La vie à bord prend vite son rythme. Chaque enfant gère son coin et ses affaires. Léo était responsable de la carte et du choix des playlists. Inès arrosait la plante embarquée, adoptée dès le premier supermarché. Les trajets passent avec des podcasts et un jeu d’observation. Le premier qui repère un mouton noir gagne le dessert. Autant dire que la partie s’éternise rarement. Voyager ainsi à travers les deux îles reste notre meilleur souvenir de parents. Voyager léger reste la règle d’or à bord, chaque famille prend vite son rythme. Voyager en tribu impose une cadence, autant l’accepter. Un road trip ici se savoure lentement. Le plus long tronçon se roule en une matinée. D’une île à l’autre, les paysages changent du tout au tout. Les conseils des loueurs valent de l’or pour les premiers kilomètres. Des vacances pareilles se méritent, organisation comprise. Les voyages suivants paraîtront fades, on est prévenus. Pas besoin de tout planifier, l’improvisation paie ici. Chaque nouvelle journée apportait son jeu, sa dispute et son fou rire. Ce mode de voyage a soudé notre petite famile comme jamais.

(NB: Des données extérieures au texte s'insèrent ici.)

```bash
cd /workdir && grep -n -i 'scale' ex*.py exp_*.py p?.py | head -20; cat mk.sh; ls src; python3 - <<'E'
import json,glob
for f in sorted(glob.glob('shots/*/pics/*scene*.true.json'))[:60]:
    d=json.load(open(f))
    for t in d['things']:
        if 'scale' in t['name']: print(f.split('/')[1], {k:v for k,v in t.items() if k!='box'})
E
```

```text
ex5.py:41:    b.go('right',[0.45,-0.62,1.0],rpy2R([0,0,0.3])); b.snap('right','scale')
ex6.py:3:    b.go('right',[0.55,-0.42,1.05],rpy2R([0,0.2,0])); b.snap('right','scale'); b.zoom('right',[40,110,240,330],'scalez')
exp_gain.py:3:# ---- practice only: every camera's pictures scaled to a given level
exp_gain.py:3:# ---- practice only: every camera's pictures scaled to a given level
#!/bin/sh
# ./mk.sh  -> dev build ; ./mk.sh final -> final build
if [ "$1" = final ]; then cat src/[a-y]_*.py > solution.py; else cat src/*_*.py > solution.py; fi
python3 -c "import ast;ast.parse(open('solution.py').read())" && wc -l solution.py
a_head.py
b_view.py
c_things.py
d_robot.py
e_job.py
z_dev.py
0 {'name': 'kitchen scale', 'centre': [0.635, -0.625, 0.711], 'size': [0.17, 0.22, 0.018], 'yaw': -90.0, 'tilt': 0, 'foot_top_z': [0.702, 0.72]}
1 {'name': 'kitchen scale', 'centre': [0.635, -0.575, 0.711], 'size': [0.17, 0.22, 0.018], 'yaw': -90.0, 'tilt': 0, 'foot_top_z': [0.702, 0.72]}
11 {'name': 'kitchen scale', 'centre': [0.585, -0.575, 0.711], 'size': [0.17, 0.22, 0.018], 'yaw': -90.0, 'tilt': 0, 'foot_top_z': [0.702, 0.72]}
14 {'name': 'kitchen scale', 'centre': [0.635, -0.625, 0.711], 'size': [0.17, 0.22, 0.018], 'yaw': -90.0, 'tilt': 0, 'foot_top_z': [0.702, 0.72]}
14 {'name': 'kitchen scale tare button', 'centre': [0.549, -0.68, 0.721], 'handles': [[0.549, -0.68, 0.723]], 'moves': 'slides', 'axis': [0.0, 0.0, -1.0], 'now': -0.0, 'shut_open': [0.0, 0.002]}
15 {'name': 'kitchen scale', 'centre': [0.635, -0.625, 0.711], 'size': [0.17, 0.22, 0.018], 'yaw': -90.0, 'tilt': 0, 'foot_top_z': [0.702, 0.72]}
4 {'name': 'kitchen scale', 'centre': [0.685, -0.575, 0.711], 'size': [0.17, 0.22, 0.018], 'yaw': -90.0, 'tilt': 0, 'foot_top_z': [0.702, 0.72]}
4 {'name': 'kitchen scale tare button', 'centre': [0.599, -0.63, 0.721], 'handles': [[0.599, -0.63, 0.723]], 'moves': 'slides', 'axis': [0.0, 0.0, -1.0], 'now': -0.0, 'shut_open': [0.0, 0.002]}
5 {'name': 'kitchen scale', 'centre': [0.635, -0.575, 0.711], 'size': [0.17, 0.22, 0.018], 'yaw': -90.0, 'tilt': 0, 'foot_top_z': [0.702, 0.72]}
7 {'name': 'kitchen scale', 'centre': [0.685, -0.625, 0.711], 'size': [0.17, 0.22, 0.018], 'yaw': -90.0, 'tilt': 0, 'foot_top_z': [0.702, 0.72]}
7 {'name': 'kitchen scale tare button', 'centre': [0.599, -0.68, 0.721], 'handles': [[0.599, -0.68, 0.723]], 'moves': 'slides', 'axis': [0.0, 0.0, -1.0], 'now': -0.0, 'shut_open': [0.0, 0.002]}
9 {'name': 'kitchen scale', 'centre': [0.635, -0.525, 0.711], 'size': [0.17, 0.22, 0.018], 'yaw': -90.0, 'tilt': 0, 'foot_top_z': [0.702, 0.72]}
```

Un dernier conseil pour finir : garder une marge de deux jours avant le vol retour. Un axe coupé ou une tempête arrive vite ici. Notre marge nous a servi, un col fermé nous a fait rallonger de 300 kilomètres. Elle nous a offert au passage une dernière nuit face à l’océan.


Notre retour sur le voyage en famille en Nouvelle-Zélande

Les incontournables : Rotorua, Milford Sound et le Tongariro ont rythmé nos trois semaines.

Moments magiques : Les vers luisants de Waitomo ont laissé Inès sans voix.

Pause détente : Les soirées étoilées au bord du lac Tekapo, blotties en famille.

Notre astuce : Réserver camping-car et croisière plusieurs mois avant le grand départ.

Coup de cœur de la famille : Le silence des enfants face aux cascades de Milford Sound.


Voyage en famille en Nouvelle-Zélande : les questions qui reviennent

Combien de temps prévoir pour un voyage en famille en Nouvelle-Zélande ?

Trois semaines sont le minimum pour relier les deux îles sans courir. Quatre semaines offrent un rythme plus doux avec des enfants. En dessous de quinze jours, autant se concentrer alors sur une seule île.

Quelle est la meilleure saison pour partir en Nouvelle-Zélande avec des enfants ?

L’été austral, de novembre à avril, offre le meilleur climat pour les activités. Mars et avril combinent météo douce et sites moins fréquentés. Attention aux vacances scolaires locales de décembre et janvier, très chargées partout.

Le Tongariro Alpine Crossing est-il faisable avec de jeunes enfants ?

La traversée complète reste déconseillée avant douze ans par la plupart des retours. Vingt kilomètres et un dénivelé sérieux exigent une endurance solide. La portion jusqu’aux Soda Springs offre une belle alternative accessible aux familles.

Faut-il un visa pour partir en Nouvelle-Zélande depuis la France ?

Aucun visa classique pour un séjour touristique de moins de trois mois. La NZeTA reste obligatoire pour chaque voyageur, enfants compris. Compter environ 120 dollars par personne avec la taxe, et 72 heures de traitement.

Vaut-il mieux louer une voiture ou un camping-car en famille ?

Le camping-car offre la liberté totale et fait fondre le budget hébergement. La voiture revient moins cher, mais impose des nuits en dur. Avec deux enfants, notre cœur penche très clairement pour la maison roulante.